Depuis le début de la guerre en Ukraine, l’Europe s’est tournée vers l’Afrique pour tenter de réduire sa dépendance au gaz russe d’ici 2027. A long terme, le Vieux continent compte sur la décarbonisation de son économie pour se sevrer du gaz, quelle qu’en soit l’origine.
Le nouvel engouement de l’Europe pour le gaz naturel africain s’inscrit dans une logique de court et moyen termes, et ne s’accompagne ni de financements conséquents dans le développement de nouveaux gisements, ni de contrats d’achat à long terme, a estimé Oxford Institute for Energy Study dans un rapport publié en juillet dernier.

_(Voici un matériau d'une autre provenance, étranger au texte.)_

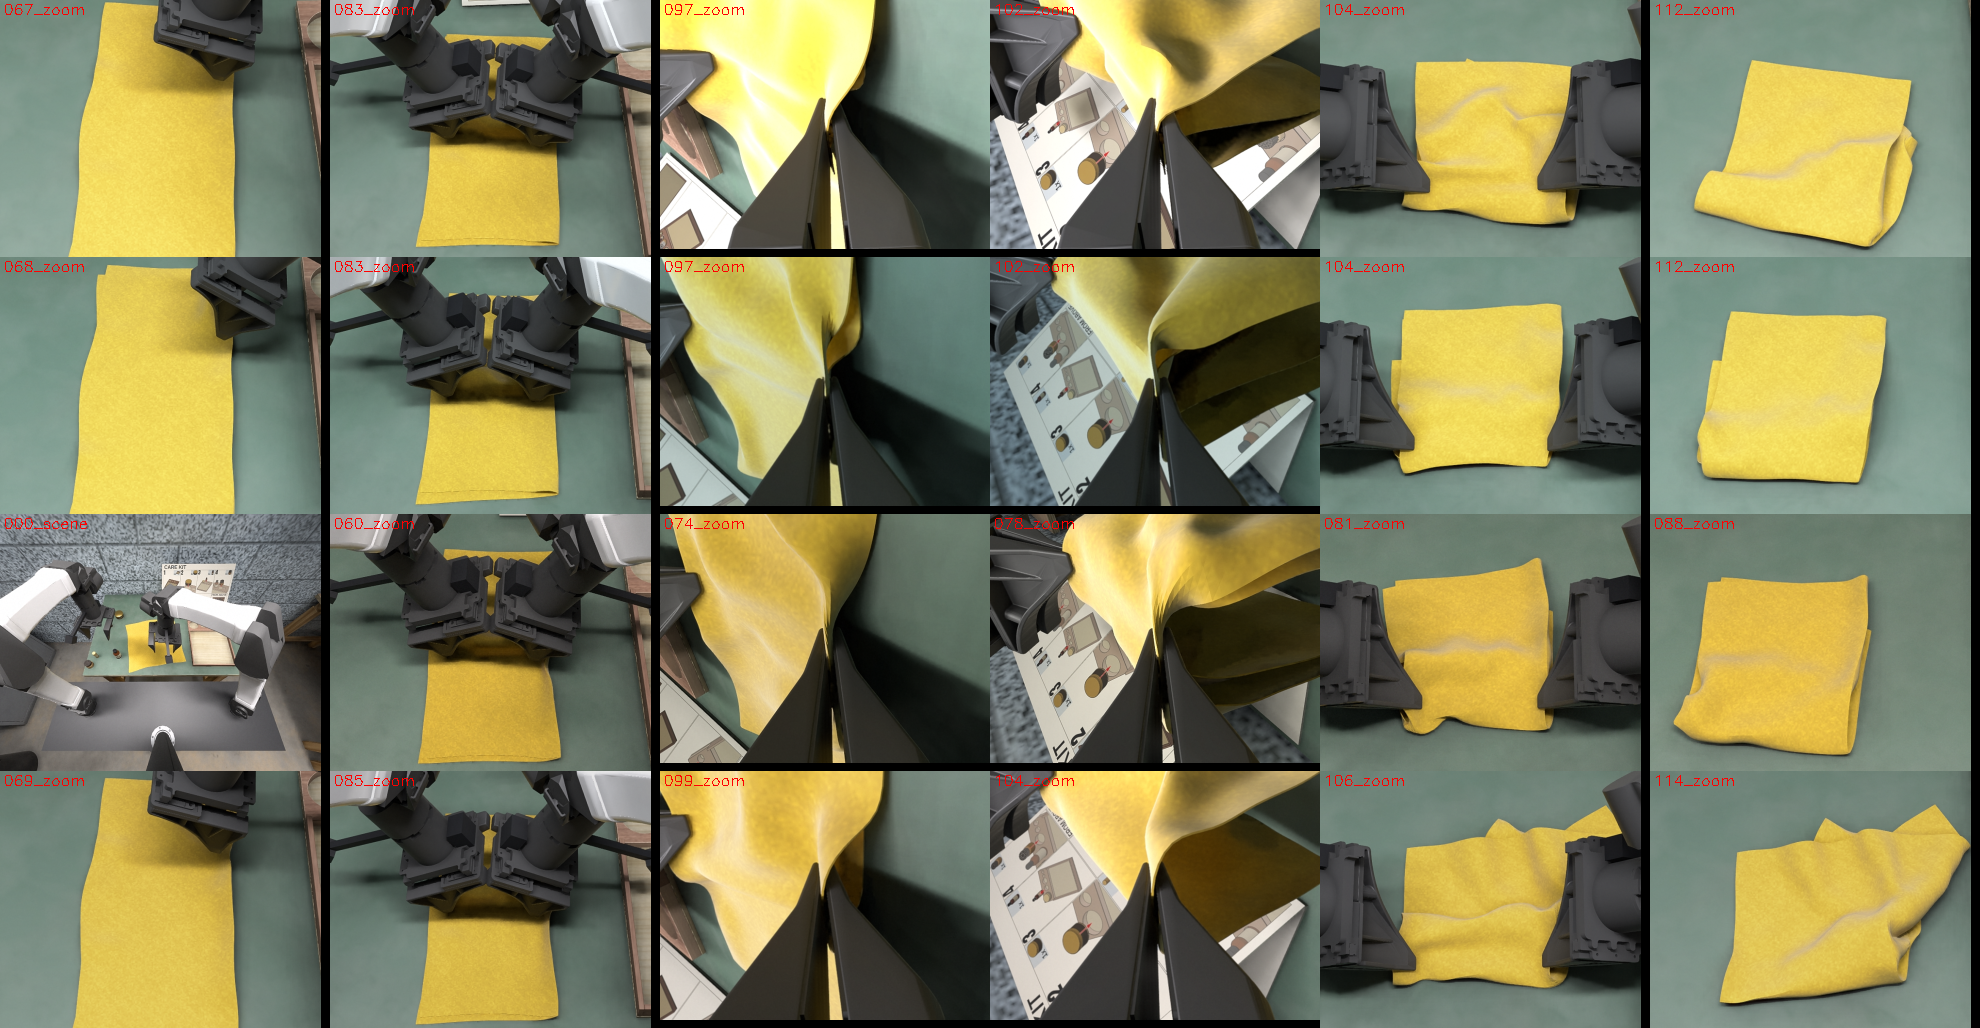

Intitulé « Approvisionnement de l’Europe en gaz africain : entre espoirs et dures réalités », ce rapport rappelle que la Commission européenne avait présenté, douze jours à peine après le déclenchement de la guerre en Ukraine, un plan baptisé « REPowerEU » pour se passer des deux tiers de ses importations de gaz russe d’ici fin 2022, et de les cesser complètement d’ici 2027.
Pour tenter d’atteindre ces objectifs, l’Europe s’est ostensiblement tournée vers les exportateurs africains dès les premières salves tirées sur l’Ukraine. L’Afrique, qui assurait jusque-là moins de 20% de la consommation gazière du Vieux continent, est devenue une destination privilégiée pour des délégations officielles européennes accompagnées de dirigeants de majors pétro-gazières.
Mais alors que les décideurs politiques africains espéraient voir cet intérêt inattendu de l’Europe pour leur gaz déboucher sur des investissements conséquents et des contrats d’achat à long terme, il s’est avéré que les pays européens les plus dépendants du gaz russe ne cherchent que des approvisionnements à court et moyen termes.
Le rapport précise par ailleurs que les pays européens et les compagnies gazières internationales rechignent à investir lourdement dans le développement de projets gaziers et à signer des contrats d’achat à long terme avec les pays africains, en raison de leurs engagements à long terme en matière de décarbonisation.
Satisfaire la demande intérieure
Le gaz naturel, combustible fossile le moyen polluant, n’est pas en effet considéré comme une énergie de transition. Le directeur général de l’Agence internationale de l’énergie (AIE), Fatih Birol, avait pourtant fait savoir, lors de la présentation du rapport « Africa Energy Outlook 2022 » en juin dernier, que l’arrêt de l’exploitation du gaz naturel en Afrique ne fait pas partie des actions à mettre en œuvre pour atteindre les objectifs climatiques. « Si nous dressons une liste des 500 principales choses à faire pour être en phase avec nos objectifs climatiques, ce que l’Afrique fait avec son gaz ne figure pas sur cette liste », avait-il déclaré.
Oxford Institute for Energy Study rappelle, d’autre part, que les eurodéputés avaient approuvé, en juillet dernier, le label « vert » accordé par la Commission européenne au gaz et au nucléaire, deux sources d’énergie ainsi reconnues comme « nécessaires pour lutter contre le changement climatique ».
L’Institut de recherche sur les questions énergétiques basé au Royaume-Uni a, cependant, indiqué que l’Afrique ne doit pas se bercer d’illusions sur les intentions à plus long terme de l’Union européenne. « Il est peu probable que les décideurs européens remplacent le risque russe par de nouveaux risques pour répondre à leurs besoins énergétiques. À long terme, l’Europe restera fermement concentrée sur son programme de décarbonisation », a-t-il noté.
Le rapport précise dans ce cadre que l’Afrique peut saisir les opportunités d’exportation de gaz vers les pays européens sur le court et le moyen termes, sans pour autant commettre l’erreur de négliger sa demande intérieure croissante. « La satisfaction des besoins des marchés énergétiques nationaux est d’une importance capitale pour le développement des économies africaines », souligne-t-il, notant que la demande intérieure est en hausse constante dans la plupart des pays africains producteurs de gaz, et plus particulièrement en Algérie, en Egypte et au Nigeria.